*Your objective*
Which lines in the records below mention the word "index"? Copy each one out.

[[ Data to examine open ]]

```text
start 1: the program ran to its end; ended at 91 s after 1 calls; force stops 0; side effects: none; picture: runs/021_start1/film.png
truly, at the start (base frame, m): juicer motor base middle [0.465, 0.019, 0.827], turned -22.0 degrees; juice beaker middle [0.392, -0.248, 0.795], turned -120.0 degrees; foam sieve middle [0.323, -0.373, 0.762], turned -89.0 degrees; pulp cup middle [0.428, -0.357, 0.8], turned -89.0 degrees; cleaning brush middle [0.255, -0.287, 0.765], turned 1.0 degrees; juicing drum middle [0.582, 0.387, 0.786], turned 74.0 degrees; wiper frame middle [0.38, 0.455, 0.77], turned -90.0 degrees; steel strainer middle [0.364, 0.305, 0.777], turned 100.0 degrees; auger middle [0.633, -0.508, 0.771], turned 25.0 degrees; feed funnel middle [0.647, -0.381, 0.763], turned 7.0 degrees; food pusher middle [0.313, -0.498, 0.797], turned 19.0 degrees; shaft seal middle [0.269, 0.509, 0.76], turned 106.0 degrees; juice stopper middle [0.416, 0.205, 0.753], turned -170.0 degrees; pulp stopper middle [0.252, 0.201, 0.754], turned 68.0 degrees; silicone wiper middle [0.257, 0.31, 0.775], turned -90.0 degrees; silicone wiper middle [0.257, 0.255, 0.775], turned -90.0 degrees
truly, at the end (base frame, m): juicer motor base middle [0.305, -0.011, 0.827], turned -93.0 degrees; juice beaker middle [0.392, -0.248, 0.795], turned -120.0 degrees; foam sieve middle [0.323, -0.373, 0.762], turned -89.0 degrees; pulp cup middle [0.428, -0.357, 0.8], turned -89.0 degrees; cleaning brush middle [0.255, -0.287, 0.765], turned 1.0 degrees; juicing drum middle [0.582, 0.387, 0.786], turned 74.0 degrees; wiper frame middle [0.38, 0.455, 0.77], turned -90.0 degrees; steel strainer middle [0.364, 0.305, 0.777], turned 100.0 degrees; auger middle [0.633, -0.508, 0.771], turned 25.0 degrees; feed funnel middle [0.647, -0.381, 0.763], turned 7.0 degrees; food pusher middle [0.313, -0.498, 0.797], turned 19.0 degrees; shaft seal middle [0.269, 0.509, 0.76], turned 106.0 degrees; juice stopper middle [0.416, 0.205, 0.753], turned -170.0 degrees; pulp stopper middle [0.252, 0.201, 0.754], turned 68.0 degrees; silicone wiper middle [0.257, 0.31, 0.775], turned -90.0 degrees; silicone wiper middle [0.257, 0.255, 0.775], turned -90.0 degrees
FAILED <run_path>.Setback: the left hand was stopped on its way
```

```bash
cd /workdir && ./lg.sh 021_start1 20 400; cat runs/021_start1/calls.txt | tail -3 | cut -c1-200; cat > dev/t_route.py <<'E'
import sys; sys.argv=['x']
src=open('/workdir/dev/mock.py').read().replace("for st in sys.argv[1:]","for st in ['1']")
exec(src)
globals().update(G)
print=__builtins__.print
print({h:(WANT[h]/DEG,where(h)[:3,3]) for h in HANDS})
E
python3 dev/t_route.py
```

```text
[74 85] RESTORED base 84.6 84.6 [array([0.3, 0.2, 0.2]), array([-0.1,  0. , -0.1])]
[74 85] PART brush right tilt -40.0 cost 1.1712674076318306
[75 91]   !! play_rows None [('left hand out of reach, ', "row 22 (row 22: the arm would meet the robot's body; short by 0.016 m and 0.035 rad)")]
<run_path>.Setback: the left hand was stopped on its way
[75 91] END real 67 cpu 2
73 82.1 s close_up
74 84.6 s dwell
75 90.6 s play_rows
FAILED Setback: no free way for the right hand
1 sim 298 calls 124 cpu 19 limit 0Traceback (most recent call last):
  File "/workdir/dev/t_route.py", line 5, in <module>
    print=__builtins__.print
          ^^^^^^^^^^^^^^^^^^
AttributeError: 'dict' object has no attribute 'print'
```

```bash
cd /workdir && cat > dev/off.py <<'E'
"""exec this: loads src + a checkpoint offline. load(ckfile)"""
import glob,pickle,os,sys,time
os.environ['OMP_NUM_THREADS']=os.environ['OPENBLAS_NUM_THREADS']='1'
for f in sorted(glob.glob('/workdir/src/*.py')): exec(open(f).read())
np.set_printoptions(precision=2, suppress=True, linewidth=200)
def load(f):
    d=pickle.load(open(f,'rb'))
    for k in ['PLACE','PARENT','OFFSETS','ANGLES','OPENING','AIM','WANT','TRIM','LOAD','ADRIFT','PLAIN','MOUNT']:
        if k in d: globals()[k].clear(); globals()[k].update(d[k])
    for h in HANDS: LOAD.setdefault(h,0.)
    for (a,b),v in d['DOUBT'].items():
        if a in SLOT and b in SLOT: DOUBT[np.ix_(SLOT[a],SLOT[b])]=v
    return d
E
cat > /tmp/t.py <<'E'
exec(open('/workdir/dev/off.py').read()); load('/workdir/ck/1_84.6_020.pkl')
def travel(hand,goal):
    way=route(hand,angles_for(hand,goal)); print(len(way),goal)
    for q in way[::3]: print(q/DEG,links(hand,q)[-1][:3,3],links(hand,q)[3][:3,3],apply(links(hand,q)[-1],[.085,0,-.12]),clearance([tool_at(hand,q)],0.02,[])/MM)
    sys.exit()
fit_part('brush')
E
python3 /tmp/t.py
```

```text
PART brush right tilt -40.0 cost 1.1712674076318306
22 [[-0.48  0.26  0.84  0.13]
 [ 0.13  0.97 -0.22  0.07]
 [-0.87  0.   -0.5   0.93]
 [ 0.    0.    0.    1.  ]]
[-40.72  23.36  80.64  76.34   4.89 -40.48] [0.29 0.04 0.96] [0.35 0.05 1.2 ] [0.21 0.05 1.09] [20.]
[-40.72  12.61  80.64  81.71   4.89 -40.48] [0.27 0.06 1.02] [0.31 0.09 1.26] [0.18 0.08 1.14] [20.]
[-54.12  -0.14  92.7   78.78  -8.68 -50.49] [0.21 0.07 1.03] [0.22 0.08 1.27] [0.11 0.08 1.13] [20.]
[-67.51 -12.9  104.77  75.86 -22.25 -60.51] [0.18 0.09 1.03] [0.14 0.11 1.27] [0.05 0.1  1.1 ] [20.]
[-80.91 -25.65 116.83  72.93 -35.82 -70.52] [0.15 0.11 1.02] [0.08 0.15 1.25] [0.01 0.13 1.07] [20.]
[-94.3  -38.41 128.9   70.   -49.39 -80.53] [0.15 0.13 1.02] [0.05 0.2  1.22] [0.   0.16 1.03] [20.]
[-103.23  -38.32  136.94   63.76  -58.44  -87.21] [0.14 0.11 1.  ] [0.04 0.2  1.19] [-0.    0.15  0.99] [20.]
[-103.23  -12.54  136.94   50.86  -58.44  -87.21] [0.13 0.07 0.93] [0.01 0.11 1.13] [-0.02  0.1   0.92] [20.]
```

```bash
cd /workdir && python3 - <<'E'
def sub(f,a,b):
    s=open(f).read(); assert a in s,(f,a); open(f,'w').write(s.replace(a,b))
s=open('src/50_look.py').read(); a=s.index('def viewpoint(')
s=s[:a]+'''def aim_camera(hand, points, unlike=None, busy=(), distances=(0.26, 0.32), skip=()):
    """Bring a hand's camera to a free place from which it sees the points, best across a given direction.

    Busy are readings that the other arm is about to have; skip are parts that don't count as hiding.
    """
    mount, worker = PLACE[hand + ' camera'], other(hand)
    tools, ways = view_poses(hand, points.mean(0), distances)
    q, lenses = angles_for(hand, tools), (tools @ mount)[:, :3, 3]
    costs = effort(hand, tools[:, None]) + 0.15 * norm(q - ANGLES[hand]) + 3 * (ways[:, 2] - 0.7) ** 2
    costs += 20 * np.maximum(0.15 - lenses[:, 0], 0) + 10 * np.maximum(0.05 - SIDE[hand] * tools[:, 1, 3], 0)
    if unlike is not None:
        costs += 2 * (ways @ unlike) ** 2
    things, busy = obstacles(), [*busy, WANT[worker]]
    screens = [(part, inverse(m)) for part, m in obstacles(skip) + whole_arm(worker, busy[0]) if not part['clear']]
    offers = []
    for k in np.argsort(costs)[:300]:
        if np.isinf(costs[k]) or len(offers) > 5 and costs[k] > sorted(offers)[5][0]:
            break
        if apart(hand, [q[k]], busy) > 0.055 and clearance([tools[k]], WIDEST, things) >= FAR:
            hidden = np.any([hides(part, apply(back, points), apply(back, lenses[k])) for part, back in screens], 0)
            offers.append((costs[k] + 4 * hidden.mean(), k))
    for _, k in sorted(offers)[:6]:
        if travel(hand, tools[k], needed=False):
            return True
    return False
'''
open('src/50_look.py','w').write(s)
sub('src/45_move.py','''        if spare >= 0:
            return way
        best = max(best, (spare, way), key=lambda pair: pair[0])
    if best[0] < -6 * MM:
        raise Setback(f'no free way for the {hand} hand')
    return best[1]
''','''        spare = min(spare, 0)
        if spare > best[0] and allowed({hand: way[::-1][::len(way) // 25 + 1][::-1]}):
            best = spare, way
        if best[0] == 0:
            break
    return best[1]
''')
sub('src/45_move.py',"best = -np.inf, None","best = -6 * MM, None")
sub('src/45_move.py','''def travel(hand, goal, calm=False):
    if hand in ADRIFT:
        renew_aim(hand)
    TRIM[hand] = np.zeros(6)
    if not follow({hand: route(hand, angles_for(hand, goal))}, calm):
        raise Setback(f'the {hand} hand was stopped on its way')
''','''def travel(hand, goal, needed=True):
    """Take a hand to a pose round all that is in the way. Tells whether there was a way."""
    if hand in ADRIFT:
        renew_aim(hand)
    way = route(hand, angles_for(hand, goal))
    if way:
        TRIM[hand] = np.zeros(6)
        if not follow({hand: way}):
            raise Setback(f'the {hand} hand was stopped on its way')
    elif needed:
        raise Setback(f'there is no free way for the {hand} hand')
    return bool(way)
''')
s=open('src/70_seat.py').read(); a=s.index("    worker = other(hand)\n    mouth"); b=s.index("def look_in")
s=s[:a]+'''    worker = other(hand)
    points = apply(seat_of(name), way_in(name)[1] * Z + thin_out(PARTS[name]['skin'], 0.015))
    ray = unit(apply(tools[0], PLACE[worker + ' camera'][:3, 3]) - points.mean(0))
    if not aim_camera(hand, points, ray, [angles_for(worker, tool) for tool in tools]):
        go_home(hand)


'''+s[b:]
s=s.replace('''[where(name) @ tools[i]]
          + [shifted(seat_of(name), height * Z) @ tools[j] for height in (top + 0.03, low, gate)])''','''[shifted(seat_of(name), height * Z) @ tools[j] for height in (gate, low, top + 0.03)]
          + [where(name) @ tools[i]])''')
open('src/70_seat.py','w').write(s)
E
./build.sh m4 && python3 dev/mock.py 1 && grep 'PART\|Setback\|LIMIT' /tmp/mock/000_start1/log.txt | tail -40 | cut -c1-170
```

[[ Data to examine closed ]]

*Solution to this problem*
s=open('src/50_look.py').read(); a=s.index('def viewpoint(')
s=open('src/70_seat.py').read(); a=s.index("    worker = other(hand)\n    mouth"); b=s.index("def look_in")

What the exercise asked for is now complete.